The Tribune has been honored as Arizona’s best newspaper in 2002 by The Associated Press Managing Editors.
The association recognized the Tribune with its top award for general excellence before 100 journalists from across the state at a Saturday luncheon ceremony in Phoenix. The Tribune was recognized for the high quality of its stories, photographs and graphics — as well as the newspaper’s presentation as a complete package.
"It was tremendous and stood above the other entries," commented the judge from an Iowa newspaper. "Overall, the paper is easy to read and attractive; made you want to read the entire paper and then you are thoroughly impressed."
The judge included praise for the Tribune’s top leadership, but Managing Editor Patrick Rice said the strength of the newspaper rises from those who work every day to put its pages together. "The credit goes to the staff," Rice said. "Congratulations to all of them. We do it for the readers."
General excellence was one of seven first places and 20 other awards the Tribune received in the metro division of APME’s annual newspaper contest. APME is an association of editors from Arizona newspapers who are members of the AP wire service cooperative.
A Tribune sister publication, The Sun in Yuma, received the 2002 general excellence award for nonmetro newspapers Saturday. Both newspapers are owned by Freedom Communications, based in Santa Ana, Calif.
"I couldn’t be prouder," said Karen Wittmer, Tribune publisher and president of Freedom’s Arizona division. "The staff is fabulous and they deserve it. The readers are lucky."
The Tribune staff was honored with a first-place award in investigative reporting for its inquiry into why last year’s wildfire season destroyed millions of acres of forests across the West. The Tribune joined forces with sister papers, The Orange County Register and the Gazette in Colorado Springs, to explore events leading up to the destruction and how fire agencies responded poorly at times when the flames erupted. The package was called "What went wrong — how the West’s wildfires were lost."
A yearlong series by Tribune writer Emma Johnson that looked into Arizona’s dismal record for organ transplant donations called "On Borrowed Time" resulted in a first-place award for health reporting. Johnson also received second place in environmental reporting for her story about the impact of mold growing in East Valley homes.
Tribune photographer Jennifer Grimes claimed two firstplace awards. A snapshot of a firefighter getting helped over a fence to reach a blazing building won first in spot news photography.
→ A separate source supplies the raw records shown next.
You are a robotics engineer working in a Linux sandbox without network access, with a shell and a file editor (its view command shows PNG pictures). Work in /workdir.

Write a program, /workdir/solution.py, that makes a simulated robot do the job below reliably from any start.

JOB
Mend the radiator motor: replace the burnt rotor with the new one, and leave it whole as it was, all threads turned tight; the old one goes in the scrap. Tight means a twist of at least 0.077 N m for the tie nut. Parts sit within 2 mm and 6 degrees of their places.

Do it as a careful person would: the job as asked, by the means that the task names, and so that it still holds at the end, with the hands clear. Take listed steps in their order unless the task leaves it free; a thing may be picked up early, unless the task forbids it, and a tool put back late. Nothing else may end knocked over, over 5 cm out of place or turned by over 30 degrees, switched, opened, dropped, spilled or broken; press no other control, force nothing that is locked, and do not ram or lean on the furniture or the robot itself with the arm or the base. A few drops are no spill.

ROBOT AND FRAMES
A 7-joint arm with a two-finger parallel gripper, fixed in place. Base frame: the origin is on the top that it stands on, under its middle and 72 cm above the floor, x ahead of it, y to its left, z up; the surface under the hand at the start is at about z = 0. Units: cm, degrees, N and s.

Grimes earned the top spot in feature photography with her picture of a teenage girl’s reaction to seeing a surgery on "bring your child to work day."
Photography editor Rick Wiley claimed his own first place award in sports action for his picture of a football player stepping on the face mask of a defender.
Sports columnist Scott Bordow was honored for his work in 2002 with a first-place award in sports column writing and a third place in sports enterprise reporting.
Tribune Executive Editor Jim Ripley said the general excellence award and other honors demonstrate the newspaper’s commitment to bringing the best in journalism to the East Valley.
"The team here at the Trib has a passion for providing readers in the East Valley with a newspaper that helps them make sense of the world and their communities and lead more successful and rewarding lives," Ripley said. "We also have a passion for constant improvement. We’re already better today than we were last year."